True. Unless there were very good arguments/very good evidence for one side or the other. My expectation is that for any random hypothesis there will be lots of disagreement about it among experts. For a random hypothesis with lots of good arguments/good evidence, I would expect much, much less disagreement among experts in the field.
If we look at climate change, for example, the vast majority of experts agreed about it quite early on—within 15 years of the Charney report.
If all I am left with, however, is ‘smart person believes silly thing for silly reasons’ then it is not reasonable for me as a lay person to determine which is the silly thing. Is ‘AI poses no (or extremely low) x-risk’ the silly thing, or is ‘AI poses unacceptable x-risk’ the silly thing?
If AI does indeed pose unacceptable x-risk and there are good arguments/good evidence for this, then there also has to be a good reason or set of reasons why many experts are not convinced. (Yann claims, for example, that the AI experts arguing for AI x-risk are a very small minority and Eliezer Yudkowsky seems to agree with this).
If we look at climate change, for example, the vast majority of experts agreed about it quite early on—within 15 years of the Charney report.
So I don’t know much about timelines of global warming or global warming science, but I note that that report came out in 1979, more than 100 years after the industrial revolution. So it’s not clear to me that fifteen years after that counts as “quite early on”, or that AI science is currently at a comparable point in the timeline. (If points in these timelines can even be compared.)
If all I am left with, however, is ‘smart person believes silly thing for silly reasons’ then it is not reasonable for me as a lay person to determine which is the silly thing.
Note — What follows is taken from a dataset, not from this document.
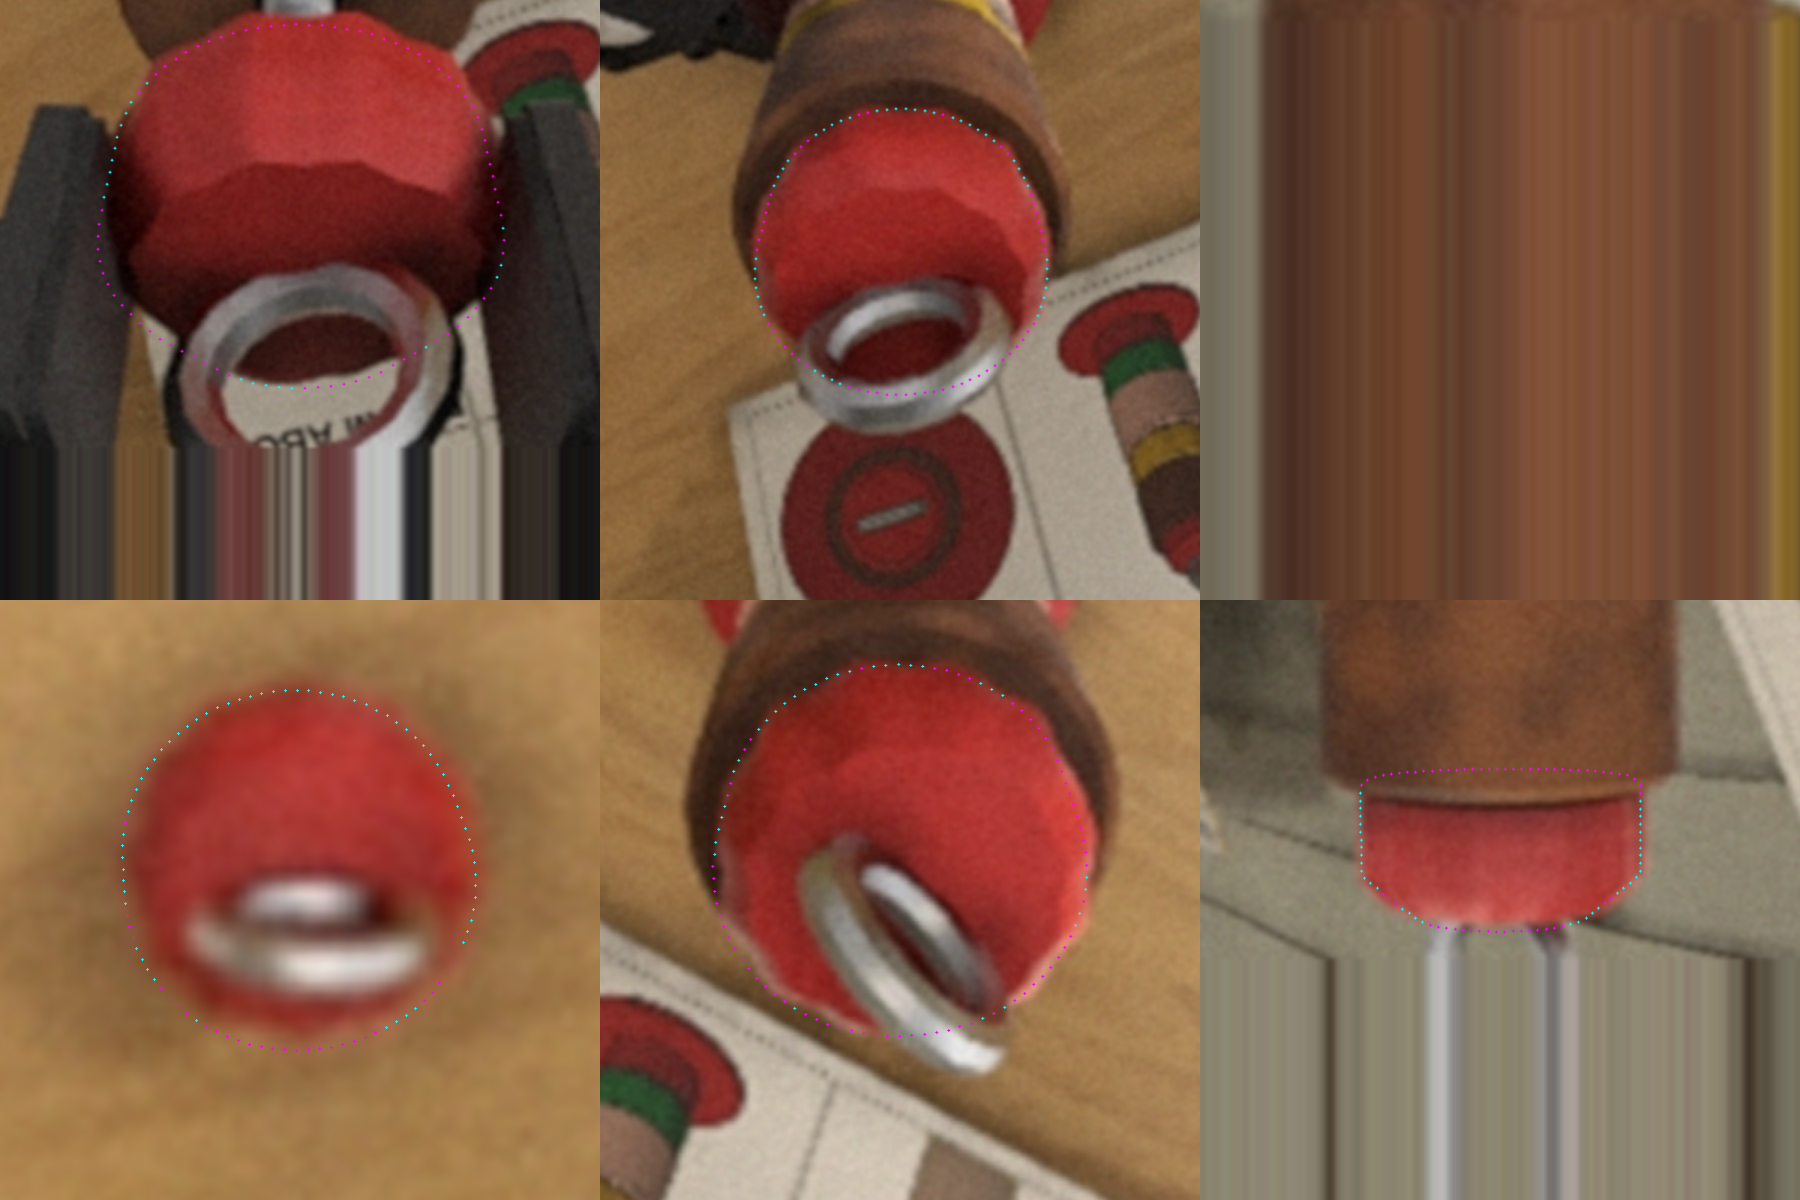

FWIW I think even relatively-lay people can often detect silly arguments, even from people who know a lot more than them. Some examples where I think I’ve done that:
I remember seeing someone (possibly even Yann LeCun?) saying something along the lines of, AGI is impossible because of no free lunch theorems.
Someone saying that HPMOR’s “you violated conservation of energy!” bit is dumb because something something quantum stuff that I didn’t understand; and also because if turning into a cat violated conservation of energy, then so did levitating someone a few paragraphs earlier. I am confident this person (who went by the handle su3su2u1)
knows a lot more about physics than me. I am also confident this second part was them being silly.
So I’d suggest that you might be underestimating yourself.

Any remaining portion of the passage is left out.